Turns out all this dancing and drumming and rattle-shaking was Grampa’s death song. Pretty energetic for a dying old guy whose skill is fading. 

So Grampa dies, and Mom lops off her hair and rubs ashes on her arms and face—and then has to explain to her horrified husband and children why she’s doing this. Then she sets in to weave a basket. Although it would be an odd thing for a grieving Indian woman to do, it gives Ketchum the opportunity to write—this:
“Mother’s hands began to move and I watched her for a moment. Her fingers snaked a pale splint into the half-formed basket, twining the ash in and out through darker splints so the pattern alternated, dark, then light. Dark. Light. Mother. Father. A dark splint, a light one, woven together. My sister and me, formed from the two—each one of us a sturdy basket, held by the tight mesh of our parents’ weaving. Each neither Pequot, nor English, but both.”
Holy Belabored Metaphor, Batman! And ash splints are not twined, they’re plaited.
More:
Daniel admires the quilling that decorates the bottom of his new deerskin pouch, and muses that "Mom must have spent long hours softening the hide, collecting the quills, then weaving them into this beautiful pattern." Let's get real here. Quills are not collected. (Can you imagine someone walking through the woods, looking for quills? Does the term "needle in a haystack" ring a bell?) There are three ways to get quills: (1) Find a dead porcupine, remove the quills, (2) Find a live porcupine, throw a blanket over it, remove the quills from the blanket, or (3) Find a porcupine, shoot it, remove the quills.
Grampa verbally instructs Daniel on how to make a dugout canoe: “You must find a straight tree with no branches,” he explains. “A chestnut will last forever….First peel off the bark. Then build a fire inside the log and watch it carefully. Burn it, and scoop out the wood. It takes a long time."

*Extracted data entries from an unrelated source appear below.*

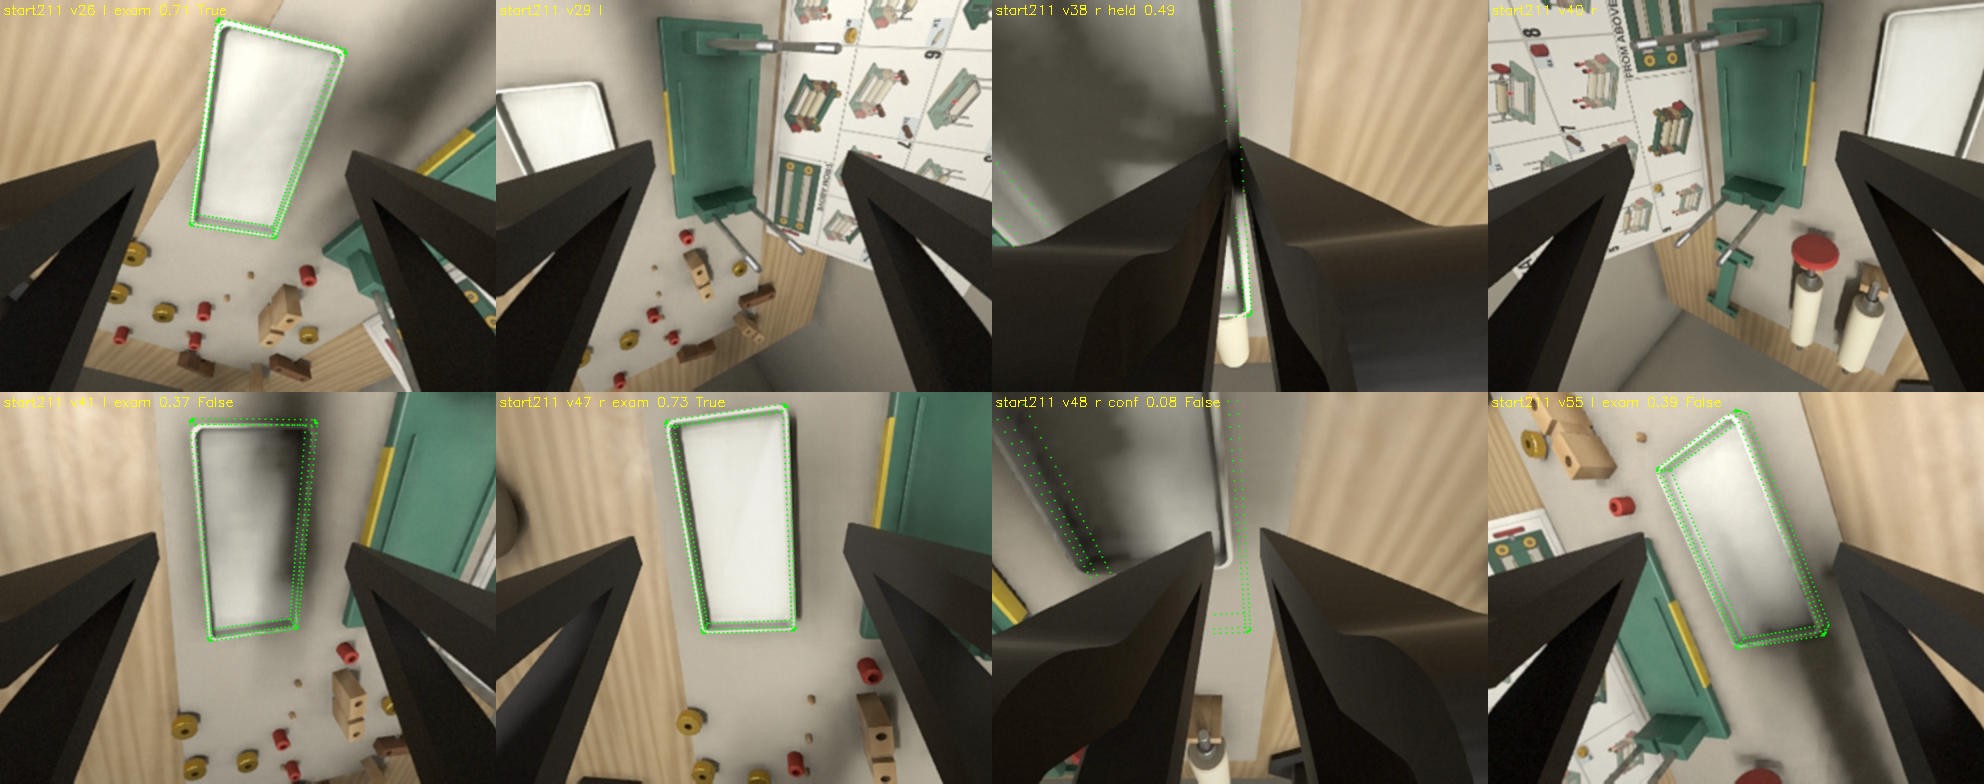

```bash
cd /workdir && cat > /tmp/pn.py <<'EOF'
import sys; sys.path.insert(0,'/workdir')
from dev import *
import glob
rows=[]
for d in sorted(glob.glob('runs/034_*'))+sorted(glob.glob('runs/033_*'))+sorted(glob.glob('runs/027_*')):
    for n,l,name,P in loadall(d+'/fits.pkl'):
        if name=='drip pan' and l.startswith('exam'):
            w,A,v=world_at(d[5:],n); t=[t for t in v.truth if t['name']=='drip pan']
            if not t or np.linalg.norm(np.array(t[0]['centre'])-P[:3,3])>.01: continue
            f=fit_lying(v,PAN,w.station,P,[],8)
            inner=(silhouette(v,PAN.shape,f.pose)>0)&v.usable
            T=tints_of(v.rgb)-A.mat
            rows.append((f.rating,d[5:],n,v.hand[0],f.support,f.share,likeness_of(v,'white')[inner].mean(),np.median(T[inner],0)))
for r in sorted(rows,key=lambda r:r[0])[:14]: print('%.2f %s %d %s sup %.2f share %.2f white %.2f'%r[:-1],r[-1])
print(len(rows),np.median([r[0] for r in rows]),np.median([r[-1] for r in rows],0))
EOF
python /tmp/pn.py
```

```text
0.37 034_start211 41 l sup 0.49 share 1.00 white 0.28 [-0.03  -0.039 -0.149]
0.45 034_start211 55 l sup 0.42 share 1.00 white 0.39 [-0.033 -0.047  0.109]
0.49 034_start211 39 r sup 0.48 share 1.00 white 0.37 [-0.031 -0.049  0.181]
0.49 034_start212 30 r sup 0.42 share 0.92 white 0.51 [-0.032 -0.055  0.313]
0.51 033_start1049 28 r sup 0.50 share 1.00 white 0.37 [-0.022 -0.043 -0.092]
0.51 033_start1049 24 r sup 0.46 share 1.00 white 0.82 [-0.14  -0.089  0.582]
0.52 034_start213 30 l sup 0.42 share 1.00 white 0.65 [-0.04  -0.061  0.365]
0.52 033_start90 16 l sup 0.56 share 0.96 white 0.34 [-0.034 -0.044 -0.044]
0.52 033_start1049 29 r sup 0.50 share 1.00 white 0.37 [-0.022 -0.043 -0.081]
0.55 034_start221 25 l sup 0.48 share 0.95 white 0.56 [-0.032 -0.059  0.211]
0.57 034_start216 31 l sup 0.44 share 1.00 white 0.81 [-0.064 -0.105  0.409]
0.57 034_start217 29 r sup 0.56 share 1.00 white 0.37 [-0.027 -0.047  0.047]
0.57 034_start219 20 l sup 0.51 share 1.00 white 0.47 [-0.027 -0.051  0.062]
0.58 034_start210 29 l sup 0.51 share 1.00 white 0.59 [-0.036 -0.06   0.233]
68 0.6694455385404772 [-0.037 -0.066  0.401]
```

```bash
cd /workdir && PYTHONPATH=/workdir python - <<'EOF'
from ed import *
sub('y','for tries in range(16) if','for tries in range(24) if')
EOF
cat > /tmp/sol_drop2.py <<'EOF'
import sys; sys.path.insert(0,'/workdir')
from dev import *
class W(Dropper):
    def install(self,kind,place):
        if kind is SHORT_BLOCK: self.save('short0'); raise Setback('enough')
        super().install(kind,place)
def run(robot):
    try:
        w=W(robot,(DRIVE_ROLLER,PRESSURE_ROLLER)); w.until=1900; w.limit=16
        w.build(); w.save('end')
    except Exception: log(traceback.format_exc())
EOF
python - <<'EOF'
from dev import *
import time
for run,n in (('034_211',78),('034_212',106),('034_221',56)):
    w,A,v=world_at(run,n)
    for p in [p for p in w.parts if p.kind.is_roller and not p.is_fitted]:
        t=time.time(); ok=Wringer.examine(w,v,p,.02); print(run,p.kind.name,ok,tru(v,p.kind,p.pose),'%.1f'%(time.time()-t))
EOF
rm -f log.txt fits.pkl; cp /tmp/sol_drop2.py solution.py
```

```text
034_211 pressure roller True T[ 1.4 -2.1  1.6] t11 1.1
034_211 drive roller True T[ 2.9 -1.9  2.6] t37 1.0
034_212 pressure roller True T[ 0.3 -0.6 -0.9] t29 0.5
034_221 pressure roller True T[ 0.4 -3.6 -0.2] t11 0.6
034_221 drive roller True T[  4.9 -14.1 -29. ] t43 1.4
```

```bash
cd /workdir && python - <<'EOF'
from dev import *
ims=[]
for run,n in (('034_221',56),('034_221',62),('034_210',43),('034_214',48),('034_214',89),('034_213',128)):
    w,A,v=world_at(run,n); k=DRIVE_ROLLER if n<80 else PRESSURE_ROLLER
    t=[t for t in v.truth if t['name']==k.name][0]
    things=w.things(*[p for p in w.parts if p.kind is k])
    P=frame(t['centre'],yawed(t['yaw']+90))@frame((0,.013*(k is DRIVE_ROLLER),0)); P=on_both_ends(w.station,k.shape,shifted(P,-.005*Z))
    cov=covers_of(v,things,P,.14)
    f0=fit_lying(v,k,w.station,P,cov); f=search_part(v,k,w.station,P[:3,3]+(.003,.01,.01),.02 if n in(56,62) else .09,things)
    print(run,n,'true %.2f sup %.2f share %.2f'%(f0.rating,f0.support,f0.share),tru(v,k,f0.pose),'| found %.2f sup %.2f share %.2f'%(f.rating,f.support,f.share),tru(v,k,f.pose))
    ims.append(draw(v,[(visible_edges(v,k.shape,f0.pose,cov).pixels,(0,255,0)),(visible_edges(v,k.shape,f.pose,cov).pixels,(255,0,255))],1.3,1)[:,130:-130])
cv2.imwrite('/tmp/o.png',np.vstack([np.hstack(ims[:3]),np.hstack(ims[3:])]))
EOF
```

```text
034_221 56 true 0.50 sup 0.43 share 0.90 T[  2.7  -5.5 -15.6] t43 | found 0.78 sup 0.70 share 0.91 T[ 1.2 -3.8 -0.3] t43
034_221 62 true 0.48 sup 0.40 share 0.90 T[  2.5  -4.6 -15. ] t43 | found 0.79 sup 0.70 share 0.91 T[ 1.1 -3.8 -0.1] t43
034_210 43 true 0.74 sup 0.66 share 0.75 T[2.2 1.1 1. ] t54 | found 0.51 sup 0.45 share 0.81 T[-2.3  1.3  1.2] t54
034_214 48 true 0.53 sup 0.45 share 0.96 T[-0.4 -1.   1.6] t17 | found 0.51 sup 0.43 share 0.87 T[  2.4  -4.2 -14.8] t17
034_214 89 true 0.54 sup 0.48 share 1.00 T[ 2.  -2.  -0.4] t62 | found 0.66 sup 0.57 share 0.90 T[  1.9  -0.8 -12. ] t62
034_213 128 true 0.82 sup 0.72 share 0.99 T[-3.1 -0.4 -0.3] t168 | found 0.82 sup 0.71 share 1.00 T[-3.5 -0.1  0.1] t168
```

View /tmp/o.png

It does take a long time, even if you don’t have to look for a tree with no branches and then wait for the tree to fall. Grampa’s directions are pretty straightforward; he just left out a few steps: You have to chop down the tree, drag it to a clearing (preferably near the water), cut off the bark and shape the outside with an axe, then do slow controlled burning (using wet clay as a barrier) to shape the inside, scrape out the coals, repeat burning and scraping the length of the boat, then scrape the inside and outside smooth. This is not the kind of wisdom an Indian grandfather would pass on to his young grandson—by talking. He would more likely show his grandson how something this complex is done, and he would enlist the aid of other male family or community members. And all the while they were working together, grampa would be telling stories about patience, commitment, and passing down history. 

The red-tailed hawk who flies around, alternately bringing and taking messages and leading people to safety is busier than Rin-Tin-Tin. As the great Cherokee philosopher Tom King said, “the beauty of Native philosophy is that not everything means something." 

Finally, Indians don’t have “gleaming black eyes” or “eyes black as coal.” No one does. Where the Great Hawk Flies is a boring book besides. 
—Beverly Slapin


1 comment:

Anonymous said...

Dang it! I'm one of those librarians who bought the book on the strength of good reviews. I'm wondering how to avoid this in the future. How do you feel about being an authority, given your blog's title?